Su curiosidad se despertó de inmediato. «¿De qué hablasteis los dos?».
Connor se limitó a mirarla con serenidad. «Es un secreto. No puedo decírtelo».
Esa respuesta no satisfizo en absoluto a Joslyn. Si acaso, hizo que su curiosidad aumentara aún más.
Se acercó de inmediato, apretándose contra su pecho mientras empezaba a persuadirlo con una voz suave y prolongada. «Venga… por favor, Connor. Solo dímelo».
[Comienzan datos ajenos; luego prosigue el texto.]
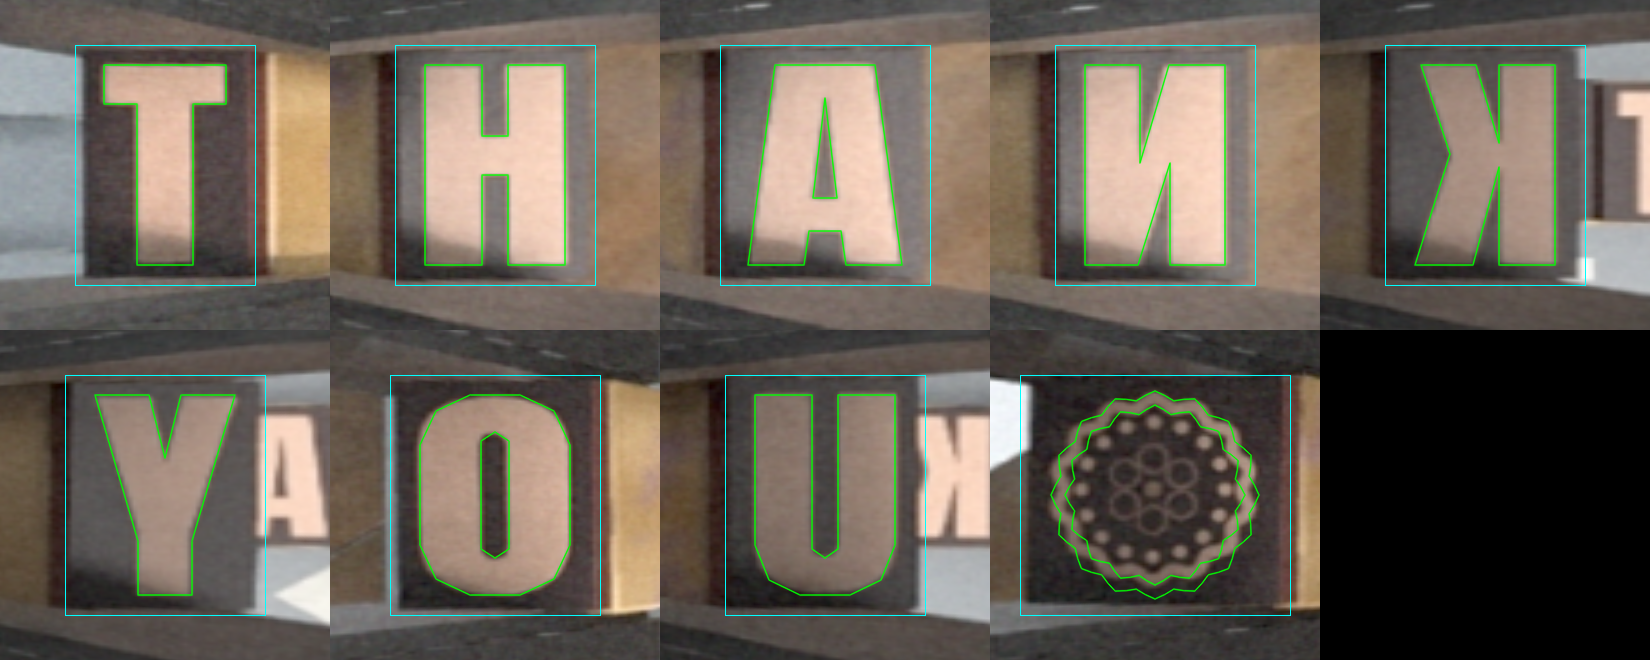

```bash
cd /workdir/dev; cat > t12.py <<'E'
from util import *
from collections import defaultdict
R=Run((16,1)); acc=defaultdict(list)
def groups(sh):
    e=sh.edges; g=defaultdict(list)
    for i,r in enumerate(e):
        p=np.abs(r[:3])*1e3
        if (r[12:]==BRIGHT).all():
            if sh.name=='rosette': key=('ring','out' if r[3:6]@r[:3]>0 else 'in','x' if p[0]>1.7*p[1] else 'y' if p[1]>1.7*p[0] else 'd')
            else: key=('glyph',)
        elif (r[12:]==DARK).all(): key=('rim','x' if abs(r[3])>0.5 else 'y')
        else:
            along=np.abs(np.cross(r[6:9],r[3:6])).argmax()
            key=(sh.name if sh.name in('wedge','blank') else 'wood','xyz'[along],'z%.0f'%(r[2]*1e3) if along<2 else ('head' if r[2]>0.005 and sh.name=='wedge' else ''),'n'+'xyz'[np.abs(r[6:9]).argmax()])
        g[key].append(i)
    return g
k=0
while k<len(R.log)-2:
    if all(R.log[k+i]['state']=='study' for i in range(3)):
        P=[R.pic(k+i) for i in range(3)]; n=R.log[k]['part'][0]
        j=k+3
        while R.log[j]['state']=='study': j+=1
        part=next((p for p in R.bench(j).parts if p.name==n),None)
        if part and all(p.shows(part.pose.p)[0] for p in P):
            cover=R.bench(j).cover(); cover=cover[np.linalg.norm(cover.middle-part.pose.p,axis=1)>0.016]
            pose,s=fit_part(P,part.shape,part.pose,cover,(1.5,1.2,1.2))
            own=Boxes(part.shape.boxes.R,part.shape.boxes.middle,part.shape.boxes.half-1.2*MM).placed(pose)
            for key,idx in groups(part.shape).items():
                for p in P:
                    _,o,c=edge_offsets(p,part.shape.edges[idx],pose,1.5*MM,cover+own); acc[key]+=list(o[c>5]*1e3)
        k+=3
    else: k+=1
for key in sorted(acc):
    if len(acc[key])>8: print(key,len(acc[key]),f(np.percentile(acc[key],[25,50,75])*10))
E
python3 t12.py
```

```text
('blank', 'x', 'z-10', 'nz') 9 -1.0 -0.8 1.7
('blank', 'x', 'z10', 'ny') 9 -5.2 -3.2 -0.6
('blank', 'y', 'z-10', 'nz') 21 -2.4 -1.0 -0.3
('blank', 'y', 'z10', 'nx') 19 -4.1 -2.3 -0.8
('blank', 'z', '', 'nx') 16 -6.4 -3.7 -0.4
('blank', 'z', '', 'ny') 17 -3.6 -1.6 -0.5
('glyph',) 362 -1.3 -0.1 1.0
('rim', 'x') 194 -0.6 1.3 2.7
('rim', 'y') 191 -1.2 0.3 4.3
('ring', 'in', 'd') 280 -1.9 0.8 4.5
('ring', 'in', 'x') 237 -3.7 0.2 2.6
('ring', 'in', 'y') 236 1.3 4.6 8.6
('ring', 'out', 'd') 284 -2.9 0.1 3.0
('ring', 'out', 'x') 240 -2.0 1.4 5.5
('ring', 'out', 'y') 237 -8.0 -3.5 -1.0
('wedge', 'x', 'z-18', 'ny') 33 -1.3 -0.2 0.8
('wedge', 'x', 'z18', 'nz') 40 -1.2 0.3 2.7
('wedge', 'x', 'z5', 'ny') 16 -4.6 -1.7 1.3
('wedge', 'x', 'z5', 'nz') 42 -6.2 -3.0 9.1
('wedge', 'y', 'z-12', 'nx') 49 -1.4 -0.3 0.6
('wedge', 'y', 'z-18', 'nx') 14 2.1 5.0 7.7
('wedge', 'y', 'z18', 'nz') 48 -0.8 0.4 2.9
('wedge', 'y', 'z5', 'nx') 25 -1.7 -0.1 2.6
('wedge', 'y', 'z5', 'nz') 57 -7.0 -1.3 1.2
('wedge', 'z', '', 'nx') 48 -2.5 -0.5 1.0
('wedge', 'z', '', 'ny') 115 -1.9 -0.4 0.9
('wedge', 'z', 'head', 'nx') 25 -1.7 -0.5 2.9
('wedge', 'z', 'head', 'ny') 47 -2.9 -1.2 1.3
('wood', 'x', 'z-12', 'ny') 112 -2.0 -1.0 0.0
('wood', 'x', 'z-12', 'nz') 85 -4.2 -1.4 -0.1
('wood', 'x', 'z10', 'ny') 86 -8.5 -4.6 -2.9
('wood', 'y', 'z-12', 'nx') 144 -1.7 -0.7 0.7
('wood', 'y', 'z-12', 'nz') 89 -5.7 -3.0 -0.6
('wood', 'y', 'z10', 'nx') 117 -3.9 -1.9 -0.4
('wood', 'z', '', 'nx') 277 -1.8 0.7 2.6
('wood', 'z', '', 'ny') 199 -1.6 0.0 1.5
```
Connor nunca había visto a Joslyn comportarse así antes. Si se hubiera tratado de cualquier otro asunto, sus supuestos principios se habrían derrumbado en el momento en que ella se inclinara hacia él.
Esta vez, sin embargo, se mantuvo inesperadamente firme. Su expresión se volvió seria mientras decía: «Es un secreto, así que no te lo puedo decir. Joslyn, ni siquiera actuar de forma cariñosa va a funcionar».
Vale.
Ya que él se negaba a ser de ayuda, Joslyn decidió que tampoco había razón para seguir complaciéndole.